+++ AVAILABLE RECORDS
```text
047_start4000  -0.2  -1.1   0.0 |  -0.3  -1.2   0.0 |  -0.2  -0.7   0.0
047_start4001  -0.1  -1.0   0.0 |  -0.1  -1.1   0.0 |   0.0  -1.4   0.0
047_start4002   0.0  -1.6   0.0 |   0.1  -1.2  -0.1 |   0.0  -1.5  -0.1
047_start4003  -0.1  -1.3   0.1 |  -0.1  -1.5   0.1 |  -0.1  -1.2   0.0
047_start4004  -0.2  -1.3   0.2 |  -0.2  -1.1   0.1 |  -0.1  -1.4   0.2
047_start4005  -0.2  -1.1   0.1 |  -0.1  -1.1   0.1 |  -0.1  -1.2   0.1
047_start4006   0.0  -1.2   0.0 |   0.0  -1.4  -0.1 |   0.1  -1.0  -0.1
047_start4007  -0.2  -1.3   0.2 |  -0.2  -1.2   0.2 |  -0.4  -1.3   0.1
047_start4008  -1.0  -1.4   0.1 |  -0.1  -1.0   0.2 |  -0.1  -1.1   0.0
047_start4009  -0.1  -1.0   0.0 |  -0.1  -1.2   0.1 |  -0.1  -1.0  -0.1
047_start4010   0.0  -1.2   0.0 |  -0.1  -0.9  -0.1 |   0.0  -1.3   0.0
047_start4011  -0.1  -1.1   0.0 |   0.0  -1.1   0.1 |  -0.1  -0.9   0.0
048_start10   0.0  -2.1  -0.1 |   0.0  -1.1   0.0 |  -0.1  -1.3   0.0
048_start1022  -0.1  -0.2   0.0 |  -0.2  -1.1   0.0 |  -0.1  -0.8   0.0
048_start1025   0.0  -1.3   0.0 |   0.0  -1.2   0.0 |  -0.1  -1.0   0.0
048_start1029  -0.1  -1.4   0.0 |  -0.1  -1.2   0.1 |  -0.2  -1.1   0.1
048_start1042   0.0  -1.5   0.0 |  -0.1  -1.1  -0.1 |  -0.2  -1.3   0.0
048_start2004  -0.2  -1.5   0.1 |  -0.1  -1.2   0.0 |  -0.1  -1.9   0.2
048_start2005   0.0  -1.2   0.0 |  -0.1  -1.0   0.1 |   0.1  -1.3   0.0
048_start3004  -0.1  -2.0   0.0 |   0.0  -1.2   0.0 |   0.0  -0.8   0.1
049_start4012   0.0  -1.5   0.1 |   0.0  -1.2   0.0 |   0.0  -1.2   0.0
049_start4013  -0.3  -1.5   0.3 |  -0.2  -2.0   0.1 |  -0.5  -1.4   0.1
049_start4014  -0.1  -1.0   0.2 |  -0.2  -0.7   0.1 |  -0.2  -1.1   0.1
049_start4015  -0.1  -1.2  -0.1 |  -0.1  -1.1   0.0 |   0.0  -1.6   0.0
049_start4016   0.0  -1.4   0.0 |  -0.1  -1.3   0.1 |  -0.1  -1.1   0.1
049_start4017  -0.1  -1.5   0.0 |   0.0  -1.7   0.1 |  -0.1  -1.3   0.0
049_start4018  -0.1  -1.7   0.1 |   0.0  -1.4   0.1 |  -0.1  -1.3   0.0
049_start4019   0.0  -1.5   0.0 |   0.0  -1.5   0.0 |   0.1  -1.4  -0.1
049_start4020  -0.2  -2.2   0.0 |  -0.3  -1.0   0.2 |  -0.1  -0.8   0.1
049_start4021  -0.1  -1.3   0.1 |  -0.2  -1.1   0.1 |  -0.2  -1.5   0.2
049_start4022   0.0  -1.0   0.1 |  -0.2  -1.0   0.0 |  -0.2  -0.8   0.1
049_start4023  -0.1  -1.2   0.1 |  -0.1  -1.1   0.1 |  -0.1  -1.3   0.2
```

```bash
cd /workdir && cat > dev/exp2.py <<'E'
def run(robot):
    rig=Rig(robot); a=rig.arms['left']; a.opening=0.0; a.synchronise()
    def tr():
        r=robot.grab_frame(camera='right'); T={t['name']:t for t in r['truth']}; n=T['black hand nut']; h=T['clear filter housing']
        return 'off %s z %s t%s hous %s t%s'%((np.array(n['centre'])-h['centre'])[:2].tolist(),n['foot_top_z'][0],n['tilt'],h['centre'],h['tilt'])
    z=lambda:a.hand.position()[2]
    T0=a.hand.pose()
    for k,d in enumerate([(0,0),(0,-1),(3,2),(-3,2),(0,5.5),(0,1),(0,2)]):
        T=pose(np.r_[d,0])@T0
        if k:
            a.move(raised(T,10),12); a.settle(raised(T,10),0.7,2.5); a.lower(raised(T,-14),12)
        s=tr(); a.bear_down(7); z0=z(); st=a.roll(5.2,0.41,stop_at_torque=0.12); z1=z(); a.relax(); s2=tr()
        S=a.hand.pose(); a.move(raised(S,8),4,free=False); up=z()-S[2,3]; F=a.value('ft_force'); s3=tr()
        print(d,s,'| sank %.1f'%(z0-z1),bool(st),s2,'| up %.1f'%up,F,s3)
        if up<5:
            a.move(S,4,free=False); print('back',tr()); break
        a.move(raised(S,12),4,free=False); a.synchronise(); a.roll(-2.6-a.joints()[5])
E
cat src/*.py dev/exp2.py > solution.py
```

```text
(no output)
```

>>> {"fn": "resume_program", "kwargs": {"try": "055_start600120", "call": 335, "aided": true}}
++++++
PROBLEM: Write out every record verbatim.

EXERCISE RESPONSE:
```text
047_start4000  -0.2  -1.1   0.0 |  -0.3  -1.2   0.0 |  -0.2  -0.7   0.0
047_start4001  -0.1  -1.0   0.0 |  -0.1  -1.1   0.0 |   0.0  -1.4   0.0
047_start4002   0.0  -1.6   0.0 |   0.1  -1.2  -0.1 |   0.0  -1.5  -0.1
047_start4003  -0.1  -1.3   0.1 |  -0.1  -1.5   0.1 |  -0.1  -1.2   0.0
047_start4004  -0.2  -1.3   0.2 |  -0.2  -1.1   0.1 |  -0.1  -1.4   0.2
047_start4005  -0.2  -1.1   0.1 |  -0.1  -1.1   0.1 |  -0.1  -1.2   0.1
047_start4006   0.0  -1.2   0.0 |   0.0  -1.4  -0.1 |   0.1  -1.0  -0.1
047_start4007  -0.2  -1.3   0.2 |  -0.2  -1.2   0.2 |  -0.4  -1.3   0.1
047_start4008  -1.0  -1.4   0.1 |  -0.1  -1.0   0.2 |  -0.1  -1.1   0.0
047_start4009  -0.1  -1.0   0.0 |  -0.1  -1.2   0.1 |  -0.1  -1.0  -0.1
047_start4010   0.0  -1.2   0.0 |  -0.1  -0.9  -0.1 |   0.0  -1.3   0.0
047_start4011  -0.1  -1.1   0.0 |   0.0  -1.1   0.1 |  -0.1  -0.9   0.0
048_start10   0.0  -2.1  -0.1 |   0.0  -1.1   0.0 |  -0.1  -1.3   0.0
048_start1022  -0.1  -0.2   0.0 |  -0.2  -1.1   0.0 |  -0.1  -0.8   0.0
048_start1025   0.0  -1.3   0.0 |   0.0  -1.2   0.0 |  -0.1  -1.0   0.0
048_start1029  -0.1  -1.4   0.0 |  -0.1  -1.2   0.1 |  -0.2  -1.1   0.1
048_start1042   0.0  -1.5   0.0 |  -0.1  -1.1  -0.1 |  -0.2  -1.3   0.0
048_start2004  -0.2  -1.5   0.1 |  -0.1  -1.2   0.0 |  -0.1  -1.9   0.2
048_start2005   0.0  -1.2   0.0 |  -0.1  -1.0   0.1 |   0.1  -1.3   0.0
048_start3004  -0.1  -2.0   0.0 |   0.0  -1.2   0.0 |   0.0  -0.8   0.1
049_start4012   0.0  -1.5   0.1 |   0.0  -1.2   0.0 |   0.0  -1.2   0.0
049_start4013  -0.3  -1.5   0.3 |  -0.2  -2.0   0.1 |  -0.5  -1.4   0.1
049_start4014  -0.1  -1.0   0.2 |  -0.2  -0.7   0.1 |  -0.2  -1.1   0.1
049_start4015  -0.1  -1.2  -0.1 |  -0.1  -1.1   0.0 |   0.0  -1.6   0.0
049_start4016   0.0  -1.4   0.0 |  -0.1  -1.3   0.1 |  -0.1  -1.1   0.1
049_start4017  -0.1  -1.5   0.0 |   0.0  -1.7   0.1 |  -0.1  -1.3   0.0
049_start4018  -0.1  -1.7   0.1 |   0.0  -1.4   0.1 |  -0.1  -1.3   0.0
049_start4019   0.0  -1.5   0.0 |   0.0  -1.5   0.0 |   0.1  -1.4  -0.1
049_start4020  -0.2  -2.2   0.0 |  -0.3  -1.0   0.2 |  -0.1  -0.8   0.1
049_start4021  -0.1  -1.3   0.1 |  -0.2  -1.1   0.1 |  -0.2  -1.5   0.2
049_start4022   0.0  -1.0   0.1 |  -0.2  -1.0   0.0 |  -0.2  -0.8   0.1
049_start4023  -0.1  -1.2   0.1 |  -0.1  -1.1   0.1 |  -0.1  -1.3   0.2
```

```bash
cd /workdir && cat > dev/exp2.py <<'E'
def run(robot):
    rig=Rig(robot); a=rig.arms['left']; a.opening=0.0; a.synchronise()
    def tr():
        r=robot.grab_frame(camera='right'); T={t['name']:t for t in r['truth']}; n=T['black hand nut']; h=T['clear filter housing']
        return 'off %s z %s t%s hous %s t%s'%((np.array(n['centre'])-h['centre'])[:2].tolist(),n['foot_top_z'][0],n['tilt'],h['centre'],h['tilt'])
    z=lambda:a.hand.position()[2]
    T0=a.hand.pose()
    for k,d in enumerate([(0,0),(0,-1),(3,2),(-3,2),(0,5.5),(0,1),(0,2)]):
        T=pose(np.r_[d,0])@T0
        if k:
            a.move(raised(T,10),12); a.settle(raised(T,10),0.7,2.5); a.lower(raised(T,-14),12)
        s=tr(); a.bear_down(7); z0=z(); st=a.roll(5.2,0.41,stop_at_torque=0.12); z1=z(); a.relax(); s2=tr()
        S=a.hand.pose(); a.move(raised(S,8),4,free=False); up=z()-S[2,3]; F=a.value('ft_force'); s3=tr()
        print(d,s,'| sank %.1f'%(z0-z1),bool(st),s2,'| up %.1f'%up,F,s3)
        if up<5:
            a.move(S,4,free=False); print('back',tr()); break
        a.move(raised(S,12),4,free=False); a.synchronise(); a.roll(-2.6-a.joints()[5])
E
cat src/*.py dev/exp2.py > solution.py
```

```text
(no output)
```

>>> {"fn": "resume_program", "kwargs": {"try": "055_start600120", "call": 335, "aided": true}}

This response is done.